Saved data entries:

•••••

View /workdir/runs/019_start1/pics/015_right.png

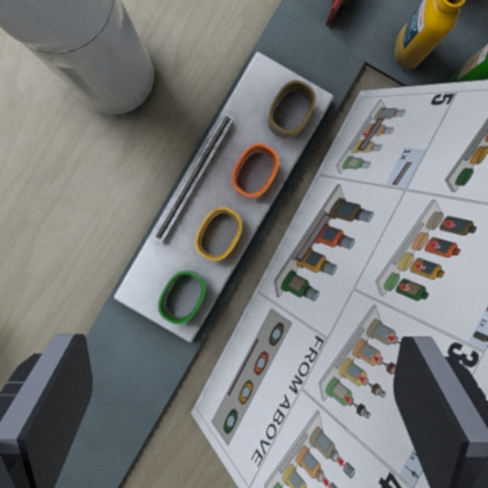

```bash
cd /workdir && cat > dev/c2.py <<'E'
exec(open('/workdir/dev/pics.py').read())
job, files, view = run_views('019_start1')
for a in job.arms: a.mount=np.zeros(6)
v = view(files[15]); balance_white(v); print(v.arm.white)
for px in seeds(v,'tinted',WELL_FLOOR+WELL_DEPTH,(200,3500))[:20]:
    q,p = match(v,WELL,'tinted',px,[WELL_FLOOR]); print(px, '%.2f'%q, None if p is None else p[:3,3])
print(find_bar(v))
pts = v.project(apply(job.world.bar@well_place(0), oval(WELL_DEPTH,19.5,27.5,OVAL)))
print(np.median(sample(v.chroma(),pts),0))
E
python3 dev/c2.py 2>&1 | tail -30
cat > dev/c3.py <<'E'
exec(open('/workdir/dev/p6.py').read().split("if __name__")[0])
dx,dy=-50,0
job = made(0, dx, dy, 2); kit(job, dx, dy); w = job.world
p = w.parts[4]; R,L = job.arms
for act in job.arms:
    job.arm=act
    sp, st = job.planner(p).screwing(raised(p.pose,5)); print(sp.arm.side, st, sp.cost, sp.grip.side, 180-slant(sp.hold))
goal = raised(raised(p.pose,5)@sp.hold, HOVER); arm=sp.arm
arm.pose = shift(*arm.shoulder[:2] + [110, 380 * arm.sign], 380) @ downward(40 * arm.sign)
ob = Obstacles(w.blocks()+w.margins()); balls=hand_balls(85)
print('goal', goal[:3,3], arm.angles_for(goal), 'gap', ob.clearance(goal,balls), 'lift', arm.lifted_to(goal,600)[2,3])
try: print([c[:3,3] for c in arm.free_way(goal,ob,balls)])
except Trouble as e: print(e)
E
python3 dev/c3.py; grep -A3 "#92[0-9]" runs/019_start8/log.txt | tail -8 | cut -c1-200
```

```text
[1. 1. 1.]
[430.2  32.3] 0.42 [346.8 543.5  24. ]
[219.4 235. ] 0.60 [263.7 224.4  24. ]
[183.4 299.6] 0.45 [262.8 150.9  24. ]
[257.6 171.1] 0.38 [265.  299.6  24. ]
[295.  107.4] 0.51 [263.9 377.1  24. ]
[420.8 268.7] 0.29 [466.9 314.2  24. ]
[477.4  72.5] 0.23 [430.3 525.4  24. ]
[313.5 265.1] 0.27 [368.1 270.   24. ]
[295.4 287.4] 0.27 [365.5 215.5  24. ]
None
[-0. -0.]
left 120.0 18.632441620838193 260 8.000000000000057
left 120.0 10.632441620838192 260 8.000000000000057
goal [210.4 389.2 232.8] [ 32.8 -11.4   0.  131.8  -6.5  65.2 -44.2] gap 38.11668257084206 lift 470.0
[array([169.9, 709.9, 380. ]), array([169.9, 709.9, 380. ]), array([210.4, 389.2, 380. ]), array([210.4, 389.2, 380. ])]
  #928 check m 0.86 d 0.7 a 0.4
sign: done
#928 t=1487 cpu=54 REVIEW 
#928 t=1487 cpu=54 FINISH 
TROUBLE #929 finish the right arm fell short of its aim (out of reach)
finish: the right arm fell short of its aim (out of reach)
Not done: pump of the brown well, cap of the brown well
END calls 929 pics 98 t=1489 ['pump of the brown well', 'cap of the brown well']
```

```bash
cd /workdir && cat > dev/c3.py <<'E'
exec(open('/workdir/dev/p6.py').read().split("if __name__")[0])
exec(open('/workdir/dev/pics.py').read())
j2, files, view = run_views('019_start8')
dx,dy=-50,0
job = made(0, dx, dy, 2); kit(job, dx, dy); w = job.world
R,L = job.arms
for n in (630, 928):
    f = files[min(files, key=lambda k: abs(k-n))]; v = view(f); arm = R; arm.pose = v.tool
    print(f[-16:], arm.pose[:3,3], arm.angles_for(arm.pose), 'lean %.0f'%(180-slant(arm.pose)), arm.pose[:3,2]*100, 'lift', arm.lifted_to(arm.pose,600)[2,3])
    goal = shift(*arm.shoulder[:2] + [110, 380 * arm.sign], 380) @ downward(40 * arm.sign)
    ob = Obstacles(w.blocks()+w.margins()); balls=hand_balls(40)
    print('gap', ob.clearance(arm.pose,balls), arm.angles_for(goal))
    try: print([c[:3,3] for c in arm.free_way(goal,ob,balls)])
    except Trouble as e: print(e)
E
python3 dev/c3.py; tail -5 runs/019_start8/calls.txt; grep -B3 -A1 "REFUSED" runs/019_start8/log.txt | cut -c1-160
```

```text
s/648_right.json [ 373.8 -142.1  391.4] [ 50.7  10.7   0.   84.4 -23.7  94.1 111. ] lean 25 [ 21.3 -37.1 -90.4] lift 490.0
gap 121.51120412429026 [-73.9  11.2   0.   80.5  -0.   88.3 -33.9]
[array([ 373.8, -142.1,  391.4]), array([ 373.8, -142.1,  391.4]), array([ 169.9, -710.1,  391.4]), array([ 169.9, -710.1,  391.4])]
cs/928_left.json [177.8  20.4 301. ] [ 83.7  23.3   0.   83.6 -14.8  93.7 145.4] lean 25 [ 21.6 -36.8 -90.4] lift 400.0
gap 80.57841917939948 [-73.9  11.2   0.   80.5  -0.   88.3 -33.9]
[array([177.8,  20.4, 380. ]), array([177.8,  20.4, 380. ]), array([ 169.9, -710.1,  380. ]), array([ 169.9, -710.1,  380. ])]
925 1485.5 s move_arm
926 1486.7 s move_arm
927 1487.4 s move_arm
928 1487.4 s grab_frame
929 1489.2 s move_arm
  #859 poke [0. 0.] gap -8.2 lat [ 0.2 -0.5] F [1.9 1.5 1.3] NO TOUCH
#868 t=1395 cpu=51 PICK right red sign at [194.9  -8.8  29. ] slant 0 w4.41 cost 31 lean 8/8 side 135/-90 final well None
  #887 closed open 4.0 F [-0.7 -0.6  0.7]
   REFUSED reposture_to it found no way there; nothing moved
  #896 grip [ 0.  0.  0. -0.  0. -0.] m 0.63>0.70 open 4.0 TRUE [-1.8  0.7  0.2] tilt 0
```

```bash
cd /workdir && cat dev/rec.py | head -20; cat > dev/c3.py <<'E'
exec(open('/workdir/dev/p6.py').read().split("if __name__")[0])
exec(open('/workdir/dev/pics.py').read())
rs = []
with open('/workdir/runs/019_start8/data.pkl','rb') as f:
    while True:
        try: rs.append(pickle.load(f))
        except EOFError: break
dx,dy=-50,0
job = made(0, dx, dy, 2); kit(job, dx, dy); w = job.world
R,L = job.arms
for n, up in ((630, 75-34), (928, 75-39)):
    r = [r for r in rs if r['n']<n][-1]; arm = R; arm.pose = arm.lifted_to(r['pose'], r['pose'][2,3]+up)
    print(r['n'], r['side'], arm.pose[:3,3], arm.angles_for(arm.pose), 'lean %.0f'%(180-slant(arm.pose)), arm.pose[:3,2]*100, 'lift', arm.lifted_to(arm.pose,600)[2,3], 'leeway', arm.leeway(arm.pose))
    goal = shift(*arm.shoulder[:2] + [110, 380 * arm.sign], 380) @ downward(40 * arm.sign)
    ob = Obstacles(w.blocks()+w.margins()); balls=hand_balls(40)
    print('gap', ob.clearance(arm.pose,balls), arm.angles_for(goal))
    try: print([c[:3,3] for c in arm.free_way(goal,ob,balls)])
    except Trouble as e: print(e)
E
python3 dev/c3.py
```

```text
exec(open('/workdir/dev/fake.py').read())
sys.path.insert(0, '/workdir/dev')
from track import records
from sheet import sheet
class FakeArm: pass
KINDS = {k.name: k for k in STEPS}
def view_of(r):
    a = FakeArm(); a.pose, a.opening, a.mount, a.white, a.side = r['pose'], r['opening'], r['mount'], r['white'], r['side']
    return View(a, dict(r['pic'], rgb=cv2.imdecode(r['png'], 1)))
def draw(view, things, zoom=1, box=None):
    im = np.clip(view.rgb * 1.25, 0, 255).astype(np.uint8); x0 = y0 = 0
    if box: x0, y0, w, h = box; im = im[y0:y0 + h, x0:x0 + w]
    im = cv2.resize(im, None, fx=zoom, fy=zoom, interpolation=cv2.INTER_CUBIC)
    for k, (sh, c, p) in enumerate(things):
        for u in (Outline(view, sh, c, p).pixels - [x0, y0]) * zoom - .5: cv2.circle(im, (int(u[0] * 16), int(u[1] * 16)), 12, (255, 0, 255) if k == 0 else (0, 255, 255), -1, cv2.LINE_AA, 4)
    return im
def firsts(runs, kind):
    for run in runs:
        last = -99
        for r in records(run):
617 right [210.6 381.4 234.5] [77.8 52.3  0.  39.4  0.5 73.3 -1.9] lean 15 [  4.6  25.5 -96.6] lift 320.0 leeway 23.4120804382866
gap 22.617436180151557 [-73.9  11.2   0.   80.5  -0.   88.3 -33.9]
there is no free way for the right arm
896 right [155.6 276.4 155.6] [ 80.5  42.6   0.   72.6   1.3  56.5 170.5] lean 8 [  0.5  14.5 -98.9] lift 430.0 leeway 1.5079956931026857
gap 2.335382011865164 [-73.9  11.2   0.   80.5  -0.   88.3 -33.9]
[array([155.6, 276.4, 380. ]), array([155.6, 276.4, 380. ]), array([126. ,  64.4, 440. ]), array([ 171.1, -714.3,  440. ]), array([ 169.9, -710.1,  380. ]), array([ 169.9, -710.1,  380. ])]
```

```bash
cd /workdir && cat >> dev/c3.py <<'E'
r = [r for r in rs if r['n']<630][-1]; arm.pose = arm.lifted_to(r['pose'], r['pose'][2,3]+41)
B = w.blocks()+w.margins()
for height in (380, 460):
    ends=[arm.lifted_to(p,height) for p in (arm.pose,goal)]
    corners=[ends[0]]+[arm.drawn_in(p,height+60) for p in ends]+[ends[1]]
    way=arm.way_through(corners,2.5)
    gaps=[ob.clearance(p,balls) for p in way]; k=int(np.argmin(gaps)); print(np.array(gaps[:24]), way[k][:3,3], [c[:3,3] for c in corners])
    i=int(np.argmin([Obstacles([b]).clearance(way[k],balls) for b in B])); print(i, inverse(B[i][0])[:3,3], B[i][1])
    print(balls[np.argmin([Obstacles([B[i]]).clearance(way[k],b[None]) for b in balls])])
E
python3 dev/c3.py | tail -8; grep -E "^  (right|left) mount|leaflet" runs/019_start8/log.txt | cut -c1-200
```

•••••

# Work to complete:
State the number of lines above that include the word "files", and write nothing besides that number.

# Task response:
4